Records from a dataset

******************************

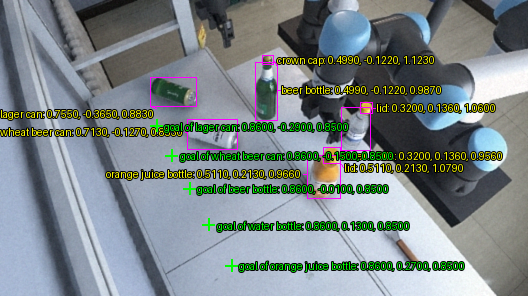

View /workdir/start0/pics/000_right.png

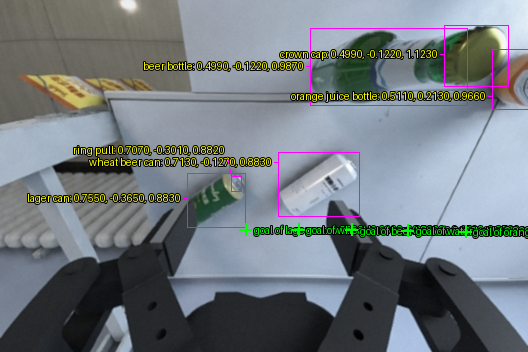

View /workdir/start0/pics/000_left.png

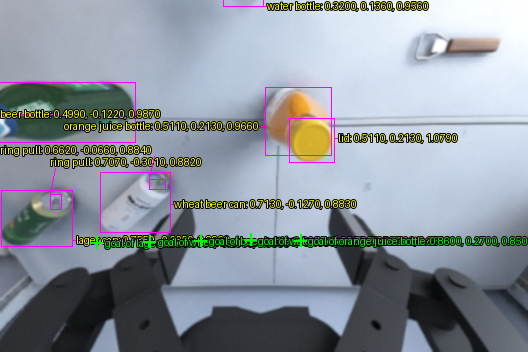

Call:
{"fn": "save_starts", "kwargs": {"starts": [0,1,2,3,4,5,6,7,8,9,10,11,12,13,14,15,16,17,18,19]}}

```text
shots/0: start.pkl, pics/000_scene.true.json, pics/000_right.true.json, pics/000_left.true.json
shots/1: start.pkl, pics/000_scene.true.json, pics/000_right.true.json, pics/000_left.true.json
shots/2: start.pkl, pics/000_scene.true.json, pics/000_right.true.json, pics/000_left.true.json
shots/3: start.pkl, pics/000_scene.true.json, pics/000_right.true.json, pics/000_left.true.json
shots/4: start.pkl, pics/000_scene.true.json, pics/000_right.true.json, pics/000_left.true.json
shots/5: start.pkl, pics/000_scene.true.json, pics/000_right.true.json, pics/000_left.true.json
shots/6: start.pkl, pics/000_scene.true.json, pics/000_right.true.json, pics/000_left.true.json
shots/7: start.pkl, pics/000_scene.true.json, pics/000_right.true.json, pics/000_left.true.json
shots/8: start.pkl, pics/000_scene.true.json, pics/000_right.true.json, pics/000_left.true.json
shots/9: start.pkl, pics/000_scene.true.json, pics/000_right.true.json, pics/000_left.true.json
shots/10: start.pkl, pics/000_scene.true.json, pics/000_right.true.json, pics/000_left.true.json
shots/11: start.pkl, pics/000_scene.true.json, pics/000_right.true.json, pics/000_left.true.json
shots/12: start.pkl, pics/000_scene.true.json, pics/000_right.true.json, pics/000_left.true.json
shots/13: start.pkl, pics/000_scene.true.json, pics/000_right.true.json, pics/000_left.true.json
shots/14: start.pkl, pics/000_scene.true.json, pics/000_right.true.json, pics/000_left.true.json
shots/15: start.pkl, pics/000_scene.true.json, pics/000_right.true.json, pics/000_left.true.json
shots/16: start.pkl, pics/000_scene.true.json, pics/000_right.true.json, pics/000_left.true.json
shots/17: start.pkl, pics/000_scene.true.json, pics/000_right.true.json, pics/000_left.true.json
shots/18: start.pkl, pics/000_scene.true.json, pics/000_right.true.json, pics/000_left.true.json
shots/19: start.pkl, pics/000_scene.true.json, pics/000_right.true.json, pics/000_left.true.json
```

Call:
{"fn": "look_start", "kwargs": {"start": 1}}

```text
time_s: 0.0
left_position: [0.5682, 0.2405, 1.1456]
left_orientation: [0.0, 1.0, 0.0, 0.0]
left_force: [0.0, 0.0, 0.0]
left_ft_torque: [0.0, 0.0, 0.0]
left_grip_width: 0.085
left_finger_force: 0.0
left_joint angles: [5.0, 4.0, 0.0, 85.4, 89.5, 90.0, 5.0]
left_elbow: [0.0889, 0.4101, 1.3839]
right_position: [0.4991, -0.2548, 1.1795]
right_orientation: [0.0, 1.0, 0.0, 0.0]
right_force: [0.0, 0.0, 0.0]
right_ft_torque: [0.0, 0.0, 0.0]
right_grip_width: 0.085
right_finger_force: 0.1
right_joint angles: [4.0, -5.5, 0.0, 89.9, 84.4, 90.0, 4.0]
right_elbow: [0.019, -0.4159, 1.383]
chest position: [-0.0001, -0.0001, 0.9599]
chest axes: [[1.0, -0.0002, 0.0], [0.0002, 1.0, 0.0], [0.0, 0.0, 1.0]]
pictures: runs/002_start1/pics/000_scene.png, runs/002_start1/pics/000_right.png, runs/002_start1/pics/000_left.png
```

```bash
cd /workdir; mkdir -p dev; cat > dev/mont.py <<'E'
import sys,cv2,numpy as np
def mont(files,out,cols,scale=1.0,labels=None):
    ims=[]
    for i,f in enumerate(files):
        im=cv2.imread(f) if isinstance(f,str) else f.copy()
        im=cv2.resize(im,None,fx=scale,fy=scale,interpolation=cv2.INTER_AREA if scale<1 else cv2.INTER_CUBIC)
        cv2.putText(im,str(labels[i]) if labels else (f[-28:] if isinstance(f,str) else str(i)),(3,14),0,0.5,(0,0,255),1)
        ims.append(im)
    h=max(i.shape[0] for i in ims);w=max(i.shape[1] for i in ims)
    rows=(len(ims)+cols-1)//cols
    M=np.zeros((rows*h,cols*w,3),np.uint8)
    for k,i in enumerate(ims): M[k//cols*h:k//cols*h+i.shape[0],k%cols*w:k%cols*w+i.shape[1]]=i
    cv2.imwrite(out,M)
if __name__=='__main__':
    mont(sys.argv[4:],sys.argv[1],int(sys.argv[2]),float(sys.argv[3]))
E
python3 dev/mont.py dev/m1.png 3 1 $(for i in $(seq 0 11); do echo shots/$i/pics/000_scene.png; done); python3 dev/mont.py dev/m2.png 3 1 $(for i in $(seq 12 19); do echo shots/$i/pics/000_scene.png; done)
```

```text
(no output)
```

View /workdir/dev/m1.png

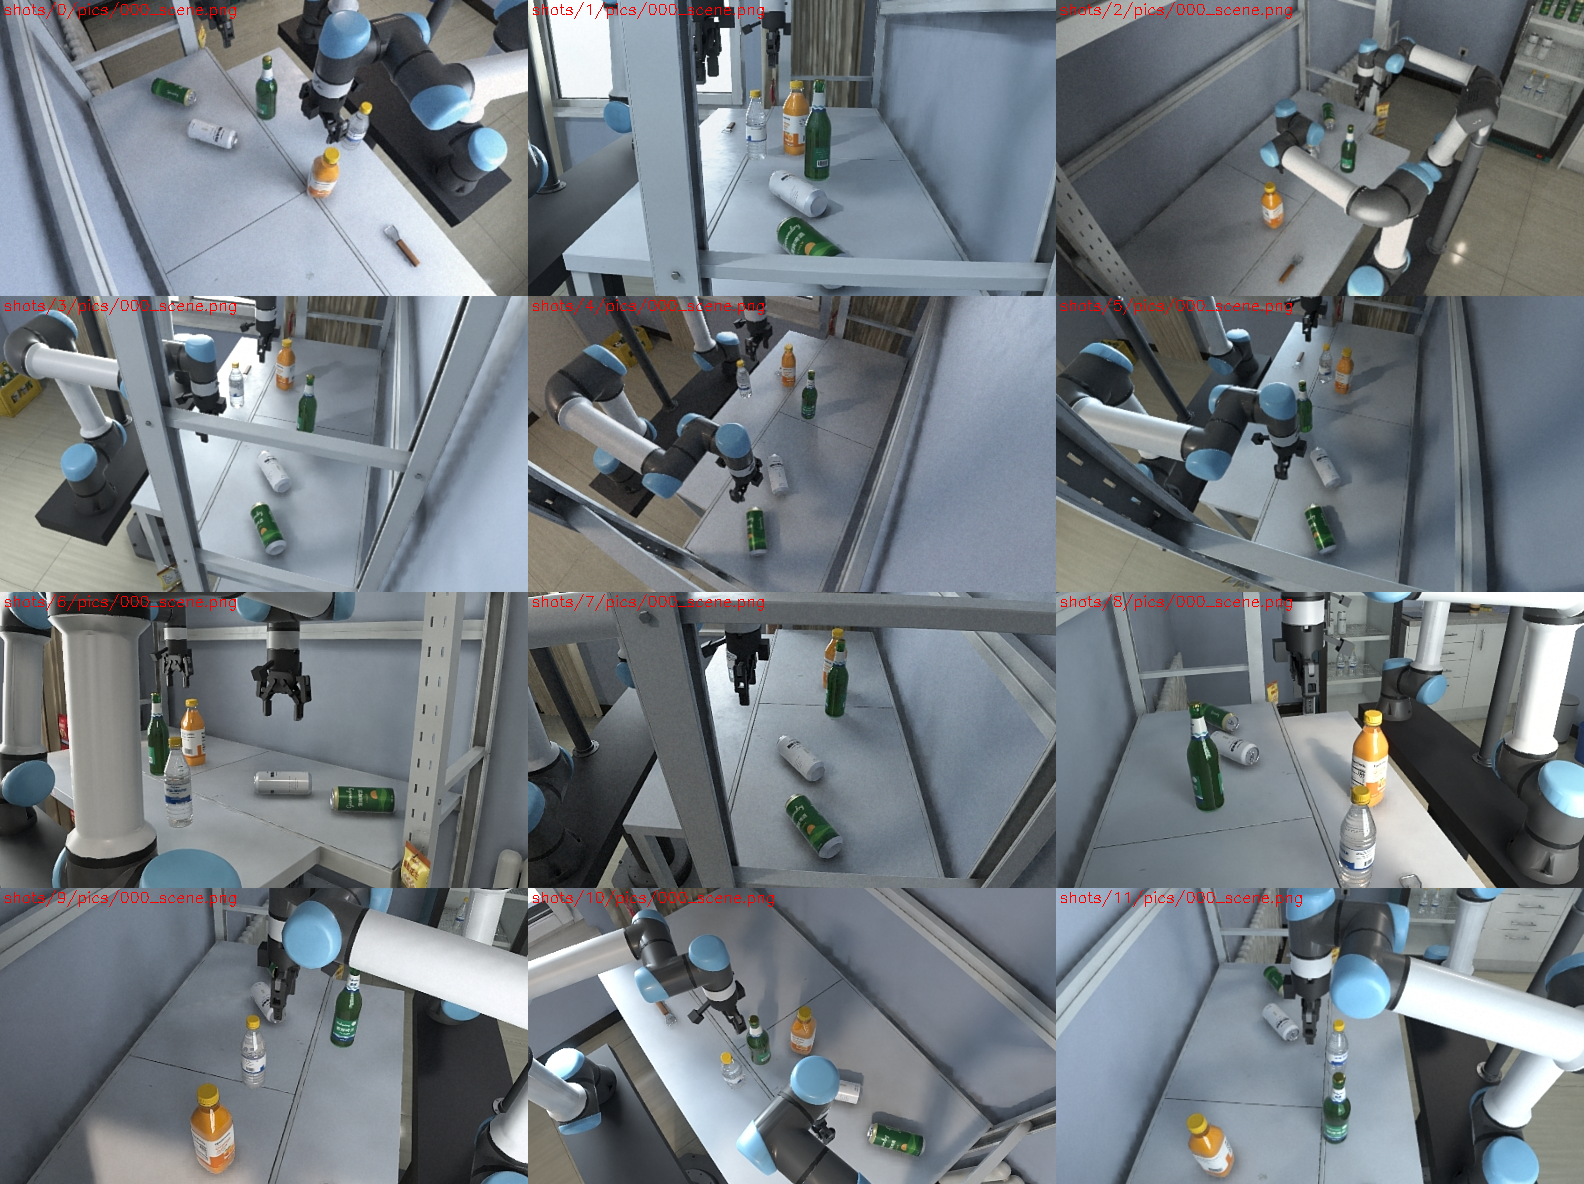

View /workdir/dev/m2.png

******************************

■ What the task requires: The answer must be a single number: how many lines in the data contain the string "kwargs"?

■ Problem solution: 2